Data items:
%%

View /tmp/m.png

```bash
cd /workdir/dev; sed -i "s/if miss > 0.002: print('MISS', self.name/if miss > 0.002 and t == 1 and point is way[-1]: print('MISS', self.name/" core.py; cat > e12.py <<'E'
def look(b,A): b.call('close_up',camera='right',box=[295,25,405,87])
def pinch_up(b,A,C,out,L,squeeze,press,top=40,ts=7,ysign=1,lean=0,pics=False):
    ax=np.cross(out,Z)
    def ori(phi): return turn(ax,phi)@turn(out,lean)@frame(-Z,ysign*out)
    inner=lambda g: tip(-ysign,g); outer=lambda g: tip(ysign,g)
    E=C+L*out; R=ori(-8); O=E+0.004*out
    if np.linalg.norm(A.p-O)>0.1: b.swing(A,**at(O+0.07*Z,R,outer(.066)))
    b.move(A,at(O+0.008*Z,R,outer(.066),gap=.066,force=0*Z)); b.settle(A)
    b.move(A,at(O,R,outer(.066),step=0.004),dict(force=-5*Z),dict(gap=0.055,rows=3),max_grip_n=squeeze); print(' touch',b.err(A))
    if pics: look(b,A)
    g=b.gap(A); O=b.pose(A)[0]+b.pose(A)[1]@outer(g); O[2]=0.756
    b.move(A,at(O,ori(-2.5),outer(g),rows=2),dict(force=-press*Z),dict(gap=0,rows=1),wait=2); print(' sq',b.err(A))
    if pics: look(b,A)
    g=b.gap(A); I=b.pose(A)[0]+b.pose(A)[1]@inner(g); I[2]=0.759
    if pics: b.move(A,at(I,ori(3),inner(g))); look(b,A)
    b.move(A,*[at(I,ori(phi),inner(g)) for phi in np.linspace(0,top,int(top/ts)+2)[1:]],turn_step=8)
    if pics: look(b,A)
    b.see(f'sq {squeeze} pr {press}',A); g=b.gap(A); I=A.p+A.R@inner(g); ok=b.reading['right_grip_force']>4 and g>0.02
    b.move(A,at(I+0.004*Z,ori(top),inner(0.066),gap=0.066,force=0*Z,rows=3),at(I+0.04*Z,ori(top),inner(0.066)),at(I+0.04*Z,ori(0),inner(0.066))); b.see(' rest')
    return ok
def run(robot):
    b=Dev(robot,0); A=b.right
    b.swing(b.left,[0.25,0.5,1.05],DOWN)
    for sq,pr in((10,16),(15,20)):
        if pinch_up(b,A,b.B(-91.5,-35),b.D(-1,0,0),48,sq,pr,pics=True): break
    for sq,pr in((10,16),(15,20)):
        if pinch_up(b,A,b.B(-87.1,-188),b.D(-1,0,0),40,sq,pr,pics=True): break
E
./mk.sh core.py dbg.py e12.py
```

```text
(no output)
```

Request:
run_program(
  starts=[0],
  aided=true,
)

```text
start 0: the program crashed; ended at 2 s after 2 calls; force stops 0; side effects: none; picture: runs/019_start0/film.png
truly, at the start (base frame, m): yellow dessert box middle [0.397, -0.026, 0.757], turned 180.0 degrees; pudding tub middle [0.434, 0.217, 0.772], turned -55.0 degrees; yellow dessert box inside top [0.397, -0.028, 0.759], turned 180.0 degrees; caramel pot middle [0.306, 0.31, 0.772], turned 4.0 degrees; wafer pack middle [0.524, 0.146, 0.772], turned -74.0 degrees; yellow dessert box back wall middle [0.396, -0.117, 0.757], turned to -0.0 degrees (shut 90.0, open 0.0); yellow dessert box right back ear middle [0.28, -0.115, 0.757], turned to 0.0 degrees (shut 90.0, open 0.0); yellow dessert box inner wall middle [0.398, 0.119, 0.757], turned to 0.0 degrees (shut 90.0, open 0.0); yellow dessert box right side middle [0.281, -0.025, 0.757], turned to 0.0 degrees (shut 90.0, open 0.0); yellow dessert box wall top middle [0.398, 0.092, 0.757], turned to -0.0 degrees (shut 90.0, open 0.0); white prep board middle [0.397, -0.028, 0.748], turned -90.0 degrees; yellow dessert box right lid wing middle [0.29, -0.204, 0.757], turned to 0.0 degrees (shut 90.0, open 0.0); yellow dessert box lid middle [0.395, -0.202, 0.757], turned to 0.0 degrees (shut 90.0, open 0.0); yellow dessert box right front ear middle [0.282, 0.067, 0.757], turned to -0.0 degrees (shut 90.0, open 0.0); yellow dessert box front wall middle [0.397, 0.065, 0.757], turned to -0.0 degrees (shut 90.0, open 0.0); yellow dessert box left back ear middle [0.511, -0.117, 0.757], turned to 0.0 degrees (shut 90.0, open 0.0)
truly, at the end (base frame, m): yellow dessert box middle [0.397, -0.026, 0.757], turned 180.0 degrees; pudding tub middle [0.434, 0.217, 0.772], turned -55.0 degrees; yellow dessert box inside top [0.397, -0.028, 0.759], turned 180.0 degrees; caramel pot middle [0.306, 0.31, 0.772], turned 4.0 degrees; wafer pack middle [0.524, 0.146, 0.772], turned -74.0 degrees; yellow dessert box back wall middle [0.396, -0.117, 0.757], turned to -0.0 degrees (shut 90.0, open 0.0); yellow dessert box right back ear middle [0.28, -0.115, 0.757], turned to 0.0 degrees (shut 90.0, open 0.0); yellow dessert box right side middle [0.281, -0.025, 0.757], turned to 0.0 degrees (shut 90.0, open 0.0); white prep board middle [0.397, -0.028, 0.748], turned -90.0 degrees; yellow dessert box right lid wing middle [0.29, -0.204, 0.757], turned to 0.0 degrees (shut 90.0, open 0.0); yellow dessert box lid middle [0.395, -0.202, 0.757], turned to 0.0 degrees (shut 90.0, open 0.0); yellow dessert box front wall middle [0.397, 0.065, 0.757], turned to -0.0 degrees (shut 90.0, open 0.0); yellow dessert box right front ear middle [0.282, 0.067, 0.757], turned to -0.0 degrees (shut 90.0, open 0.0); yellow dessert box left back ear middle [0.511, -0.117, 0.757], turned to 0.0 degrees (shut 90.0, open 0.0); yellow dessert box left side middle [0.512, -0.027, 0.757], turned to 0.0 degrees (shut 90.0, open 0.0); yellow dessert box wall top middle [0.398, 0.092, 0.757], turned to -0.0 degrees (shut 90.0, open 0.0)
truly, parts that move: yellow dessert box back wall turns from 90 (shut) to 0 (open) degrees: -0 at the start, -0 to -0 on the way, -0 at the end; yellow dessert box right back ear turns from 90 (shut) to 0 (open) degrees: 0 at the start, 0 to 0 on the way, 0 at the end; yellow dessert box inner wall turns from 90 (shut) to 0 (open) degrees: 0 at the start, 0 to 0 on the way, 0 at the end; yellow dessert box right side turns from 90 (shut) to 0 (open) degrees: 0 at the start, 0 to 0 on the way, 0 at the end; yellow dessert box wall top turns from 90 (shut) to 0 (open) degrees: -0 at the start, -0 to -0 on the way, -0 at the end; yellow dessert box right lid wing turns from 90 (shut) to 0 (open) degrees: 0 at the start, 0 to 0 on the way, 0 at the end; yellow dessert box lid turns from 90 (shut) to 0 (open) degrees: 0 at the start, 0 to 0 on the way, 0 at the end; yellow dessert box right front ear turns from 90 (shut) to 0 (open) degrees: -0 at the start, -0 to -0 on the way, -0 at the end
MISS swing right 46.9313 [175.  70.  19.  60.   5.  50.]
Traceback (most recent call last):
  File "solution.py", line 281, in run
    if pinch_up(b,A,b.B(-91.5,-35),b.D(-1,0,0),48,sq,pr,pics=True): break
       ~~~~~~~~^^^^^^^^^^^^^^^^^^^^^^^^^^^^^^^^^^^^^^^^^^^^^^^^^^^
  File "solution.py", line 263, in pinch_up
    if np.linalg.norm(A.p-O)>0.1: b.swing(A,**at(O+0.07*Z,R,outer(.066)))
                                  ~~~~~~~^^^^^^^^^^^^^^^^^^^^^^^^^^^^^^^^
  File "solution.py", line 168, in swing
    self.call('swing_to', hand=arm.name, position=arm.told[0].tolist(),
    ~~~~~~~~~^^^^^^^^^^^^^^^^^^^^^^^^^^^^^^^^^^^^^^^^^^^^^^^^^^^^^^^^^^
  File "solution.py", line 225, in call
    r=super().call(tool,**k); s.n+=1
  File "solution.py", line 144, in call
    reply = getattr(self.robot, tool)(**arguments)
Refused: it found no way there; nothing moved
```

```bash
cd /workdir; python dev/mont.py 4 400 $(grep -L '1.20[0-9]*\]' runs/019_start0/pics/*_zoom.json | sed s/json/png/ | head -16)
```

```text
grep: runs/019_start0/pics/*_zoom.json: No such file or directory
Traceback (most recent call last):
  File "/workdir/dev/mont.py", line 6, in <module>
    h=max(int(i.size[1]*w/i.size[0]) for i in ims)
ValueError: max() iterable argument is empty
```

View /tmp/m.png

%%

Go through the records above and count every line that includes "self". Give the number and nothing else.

3